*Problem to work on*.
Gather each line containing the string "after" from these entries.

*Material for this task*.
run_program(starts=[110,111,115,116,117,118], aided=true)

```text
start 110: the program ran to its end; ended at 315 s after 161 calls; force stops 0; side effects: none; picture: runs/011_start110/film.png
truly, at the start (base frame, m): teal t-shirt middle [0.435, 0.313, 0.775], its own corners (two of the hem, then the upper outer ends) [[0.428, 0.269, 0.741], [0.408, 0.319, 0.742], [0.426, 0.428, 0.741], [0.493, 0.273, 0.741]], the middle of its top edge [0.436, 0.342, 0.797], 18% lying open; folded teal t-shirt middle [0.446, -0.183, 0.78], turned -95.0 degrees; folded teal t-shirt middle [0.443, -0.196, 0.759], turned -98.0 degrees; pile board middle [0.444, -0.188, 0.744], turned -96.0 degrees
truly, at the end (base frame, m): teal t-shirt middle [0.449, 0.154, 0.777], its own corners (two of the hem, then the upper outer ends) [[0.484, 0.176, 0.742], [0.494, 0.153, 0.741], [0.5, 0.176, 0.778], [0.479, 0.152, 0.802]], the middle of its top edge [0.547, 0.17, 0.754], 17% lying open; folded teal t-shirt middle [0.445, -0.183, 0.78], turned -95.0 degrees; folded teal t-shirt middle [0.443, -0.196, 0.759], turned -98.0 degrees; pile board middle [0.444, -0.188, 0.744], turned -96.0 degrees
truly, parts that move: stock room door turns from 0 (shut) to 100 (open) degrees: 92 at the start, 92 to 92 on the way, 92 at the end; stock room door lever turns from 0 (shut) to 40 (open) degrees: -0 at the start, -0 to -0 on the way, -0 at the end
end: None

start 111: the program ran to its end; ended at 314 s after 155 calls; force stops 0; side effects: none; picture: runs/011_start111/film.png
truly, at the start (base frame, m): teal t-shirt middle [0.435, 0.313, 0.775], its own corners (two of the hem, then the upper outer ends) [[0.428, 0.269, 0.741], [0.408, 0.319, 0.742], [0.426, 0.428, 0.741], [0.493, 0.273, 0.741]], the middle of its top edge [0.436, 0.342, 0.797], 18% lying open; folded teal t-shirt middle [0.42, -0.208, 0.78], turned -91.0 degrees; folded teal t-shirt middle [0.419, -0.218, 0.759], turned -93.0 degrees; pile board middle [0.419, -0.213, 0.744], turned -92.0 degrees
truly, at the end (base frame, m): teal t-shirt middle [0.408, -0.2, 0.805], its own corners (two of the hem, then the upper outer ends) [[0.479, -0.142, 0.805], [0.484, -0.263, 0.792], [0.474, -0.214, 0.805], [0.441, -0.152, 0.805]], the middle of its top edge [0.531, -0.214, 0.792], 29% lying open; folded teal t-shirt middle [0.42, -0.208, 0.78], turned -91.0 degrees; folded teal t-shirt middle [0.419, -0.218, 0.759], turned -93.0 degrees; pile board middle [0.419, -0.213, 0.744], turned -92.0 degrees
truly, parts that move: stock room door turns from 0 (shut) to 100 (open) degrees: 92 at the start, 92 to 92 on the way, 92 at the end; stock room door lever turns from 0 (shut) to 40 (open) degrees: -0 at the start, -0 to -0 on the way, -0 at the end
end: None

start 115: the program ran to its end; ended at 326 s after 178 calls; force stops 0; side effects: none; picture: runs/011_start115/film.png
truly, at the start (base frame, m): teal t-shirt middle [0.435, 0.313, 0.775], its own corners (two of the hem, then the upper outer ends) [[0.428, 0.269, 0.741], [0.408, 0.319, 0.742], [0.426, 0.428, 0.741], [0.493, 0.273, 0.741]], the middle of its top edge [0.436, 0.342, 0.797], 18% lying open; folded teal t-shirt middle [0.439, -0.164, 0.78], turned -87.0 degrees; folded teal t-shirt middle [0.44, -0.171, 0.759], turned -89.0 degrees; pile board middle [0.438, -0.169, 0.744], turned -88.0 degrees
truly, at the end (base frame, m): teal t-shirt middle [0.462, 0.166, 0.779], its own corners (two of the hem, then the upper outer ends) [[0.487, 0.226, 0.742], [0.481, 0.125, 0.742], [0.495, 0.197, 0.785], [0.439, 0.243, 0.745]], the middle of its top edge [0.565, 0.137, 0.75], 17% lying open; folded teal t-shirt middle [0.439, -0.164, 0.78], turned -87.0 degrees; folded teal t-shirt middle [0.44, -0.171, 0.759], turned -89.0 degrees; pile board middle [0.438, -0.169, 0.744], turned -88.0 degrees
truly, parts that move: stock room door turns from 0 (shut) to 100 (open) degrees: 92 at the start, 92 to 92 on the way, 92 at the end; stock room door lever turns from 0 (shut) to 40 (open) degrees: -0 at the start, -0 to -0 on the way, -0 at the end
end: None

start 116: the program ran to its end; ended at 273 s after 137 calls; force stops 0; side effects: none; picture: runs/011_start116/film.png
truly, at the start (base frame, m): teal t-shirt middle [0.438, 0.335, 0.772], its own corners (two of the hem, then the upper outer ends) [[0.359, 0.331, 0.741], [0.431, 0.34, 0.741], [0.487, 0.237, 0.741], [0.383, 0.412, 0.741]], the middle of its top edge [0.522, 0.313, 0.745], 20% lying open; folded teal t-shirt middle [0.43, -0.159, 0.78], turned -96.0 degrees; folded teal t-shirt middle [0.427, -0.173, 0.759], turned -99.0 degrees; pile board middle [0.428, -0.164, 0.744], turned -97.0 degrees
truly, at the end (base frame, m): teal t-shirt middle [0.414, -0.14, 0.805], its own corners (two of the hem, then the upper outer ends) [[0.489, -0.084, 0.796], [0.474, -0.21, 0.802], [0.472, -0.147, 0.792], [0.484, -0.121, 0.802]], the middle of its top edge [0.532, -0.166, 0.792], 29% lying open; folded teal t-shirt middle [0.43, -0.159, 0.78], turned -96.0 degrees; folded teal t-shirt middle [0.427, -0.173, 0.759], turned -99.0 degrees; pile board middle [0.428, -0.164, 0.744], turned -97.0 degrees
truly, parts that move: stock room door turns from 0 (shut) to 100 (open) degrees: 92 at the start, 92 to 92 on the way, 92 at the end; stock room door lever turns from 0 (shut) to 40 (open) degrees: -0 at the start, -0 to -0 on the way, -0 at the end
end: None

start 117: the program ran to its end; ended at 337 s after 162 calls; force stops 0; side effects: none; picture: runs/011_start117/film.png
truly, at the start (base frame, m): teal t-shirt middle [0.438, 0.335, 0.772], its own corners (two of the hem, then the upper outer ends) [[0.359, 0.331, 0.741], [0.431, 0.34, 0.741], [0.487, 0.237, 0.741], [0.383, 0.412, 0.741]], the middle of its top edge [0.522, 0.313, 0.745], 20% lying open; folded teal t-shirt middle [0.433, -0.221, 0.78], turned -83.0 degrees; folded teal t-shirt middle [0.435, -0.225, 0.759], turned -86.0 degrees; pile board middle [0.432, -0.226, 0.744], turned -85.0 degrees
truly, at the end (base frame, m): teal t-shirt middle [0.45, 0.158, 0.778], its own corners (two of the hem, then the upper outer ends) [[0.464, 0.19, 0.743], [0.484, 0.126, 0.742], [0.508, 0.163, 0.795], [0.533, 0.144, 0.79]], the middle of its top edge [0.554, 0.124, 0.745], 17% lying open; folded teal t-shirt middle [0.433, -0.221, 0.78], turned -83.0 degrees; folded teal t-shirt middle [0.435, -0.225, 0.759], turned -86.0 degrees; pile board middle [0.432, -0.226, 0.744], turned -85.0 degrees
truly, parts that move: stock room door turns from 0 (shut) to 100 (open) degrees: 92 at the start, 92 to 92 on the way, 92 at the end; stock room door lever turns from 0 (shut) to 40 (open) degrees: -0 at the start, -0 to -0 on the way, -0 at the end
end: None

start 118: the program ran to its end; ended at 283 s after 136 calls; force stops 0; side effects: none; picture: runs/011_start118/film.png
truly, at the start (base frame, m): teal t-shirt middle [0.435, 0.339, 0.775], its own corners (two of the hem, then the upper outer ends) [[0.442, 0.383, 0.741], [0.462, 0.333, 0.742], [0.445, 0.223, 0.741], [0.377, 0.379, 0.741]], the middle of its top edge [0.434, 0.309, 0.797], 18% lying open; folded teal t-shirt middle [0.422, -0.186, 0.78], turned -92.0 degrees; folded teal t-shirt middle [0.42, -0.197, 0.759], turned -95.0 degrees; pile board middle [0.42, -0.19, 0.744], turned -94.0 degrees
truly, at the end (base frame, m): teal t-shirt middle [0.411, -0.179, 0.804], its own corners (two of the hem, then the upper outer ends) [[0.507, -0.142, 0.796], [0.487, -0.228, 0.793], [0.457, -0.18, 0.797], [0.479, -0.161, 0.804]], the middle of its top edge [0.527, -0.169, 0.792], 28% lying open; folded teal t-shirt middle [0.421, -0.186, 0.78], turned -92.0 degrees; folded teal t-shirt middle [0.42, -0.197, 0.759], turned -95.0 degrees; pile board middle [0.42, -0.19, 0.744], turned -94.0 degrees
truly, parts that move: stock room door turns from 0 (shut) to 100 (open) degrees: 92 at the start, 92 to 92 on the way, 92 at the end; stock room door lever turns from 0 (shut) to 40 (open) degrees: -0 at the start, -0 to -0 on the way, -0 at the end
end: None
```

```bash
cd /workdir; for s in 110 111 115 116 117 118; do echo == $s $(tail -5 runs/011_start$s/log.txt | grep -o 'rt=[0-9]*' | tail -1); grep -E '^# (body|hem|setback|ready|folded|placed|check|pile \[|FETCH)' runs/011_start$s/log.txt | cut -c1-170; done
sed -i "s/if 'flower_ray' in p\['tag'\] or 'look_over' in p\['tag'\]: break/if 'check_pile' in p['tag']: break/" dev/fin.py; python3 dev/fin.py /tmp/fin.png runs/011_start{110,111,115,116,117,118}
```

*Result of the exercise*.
start 110: the program ran to its end; ended at 315 s after 161 calls; force stops 0; side effects: none; picture: runs/011_start110/film.png
start 111: the program ran to its end; ended at 314 s after 155 calls; force stops 0; side effects: none; picture: runs/011_start111/film.png
start 115: the program ran to its end; ended at 326 s after 178 calls; force stops 0; side effects: none; picture: runs/011_start115/film.png
start 116: the program ran to its end; ended at 273 s after 137 calls; force stops 0; side effects: none; picture: runs/011_start116/film.png
start 117: the program ran to its end; ended at 337 s after 162 calls; force stops 0; side effects: none; picture: runs/011_start117/film.png
start 118: the program ran to its end; ended at 283 s after 136 calls; force stops 0; side effects: none; picture: runs/011_start118/film.png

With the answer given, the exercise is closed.